Nastolatek wyrasta na lidera Sandecji
Sandecja bardzo słabo rozpoczęła nowy sezon w pierwszej lidze. Po porażce w kiepskim stylu trudno znaleźć pozytywny w sądeckiej drużynie, a jedynym wydaje się bardzo dobry występ młodego obrońcy.
Według opinii wielu osób, które oglądały sobotnie spotkanie w Nowym Sączu, najlepszym spośród zawodników gospodarzy był Przemysław Szarek. Młody stoper wykazał się dużą pewnością w swoich interwencjach, ustrzegł się popełniania błędów, a przy straconych bramkach nie mógł nic poradzić. Zapewne w innej sytuacji występ tego zawodnika nie zasługiwałby na równie duże pochwały, ale w tym przypadku okoliczności są ku temu sprzyjające, ponieważ wspomniany obrońca ma dopiero… 17 lat i rozgrywał swój drugi w życiu mecz na szczeblu pierwszej ligi!

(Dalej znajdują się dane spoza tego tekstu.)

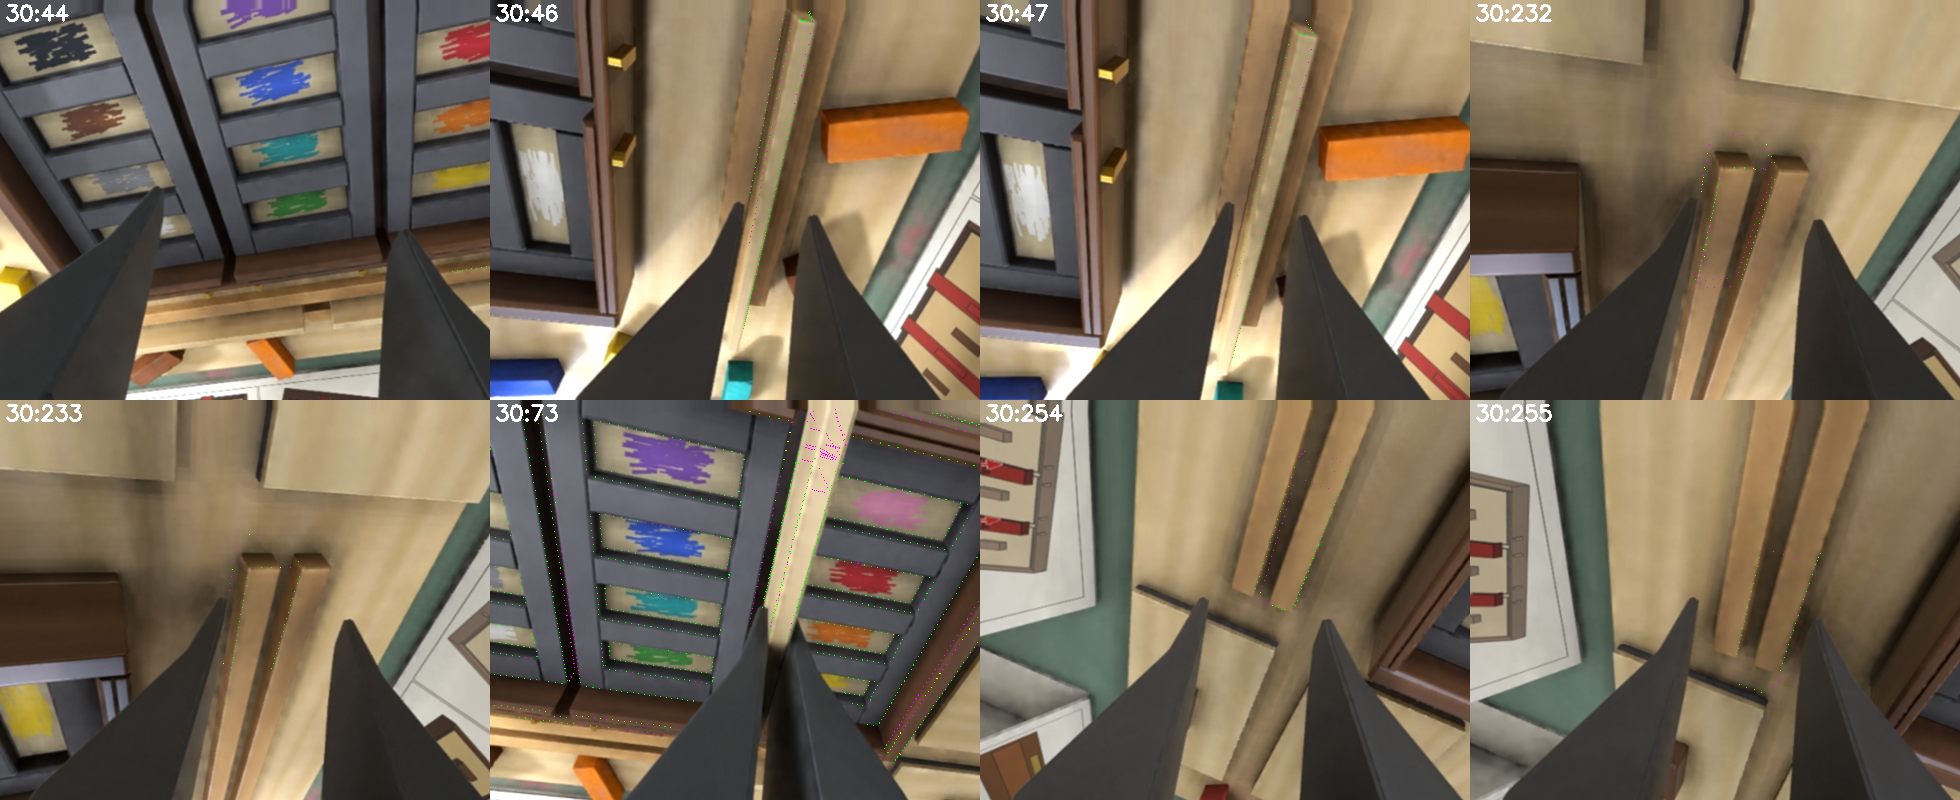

Debiut na zapleczu T-Mobile Ekstraklasy, wychowanek Dunajca Nowy Sącz zaliczył w ubiegłym sezonie, kiedy wszedł na ostatnich kilkanaście minut spotkania z Flotą Świnoujście. Było to dokładnie miesiąc po jego siedemnastych urodzinach. Wcześniej grywał w drużynie juniorów starszych Sandecji walczącej w Lidze Makroregionalnej oraz czwartoligowym zespole rezerw nowosądeckiej drużyny. - Przemek jest bardzo utalentowanym zawodnikiem, ma spore możliwości i mam zamiar dawać mu szanse ligowych występów. Oczywiście on cały czas się uczy gry w piłkę nożną, brakuje mu doświadczenia co ze względu na wiek jest zupełnie normalne, ale w parze z bardziej doświadczonym obrońcą mogą stworzyć bardzo szczelną linię defensywną - w takich słowach charakteryzował swojego podopiecznego trener Mirosław Hajdo przed rozpoczęciem sezonu.We wspomnianym wyjazdowym meczu pucharowym, Szarek zaliczył pełny wymiar czasowy, znacznie przyczyniając się do odniesienia zwycięstwa. Dzięki temu zapewne stres związany z rozpoczęciem meczu w wyjściowym składzie był opanowany. - Trener rozmawiał ze mną wcześniej na temat meczu i powiedział, że wystąpię w pierwszym składzie. Dzięki temu mogłem się spokojnie przygotować psychicznie do tego spotkania - wyjaśnił dla portalu SportoweFakty.pl piłkarz Sandecji.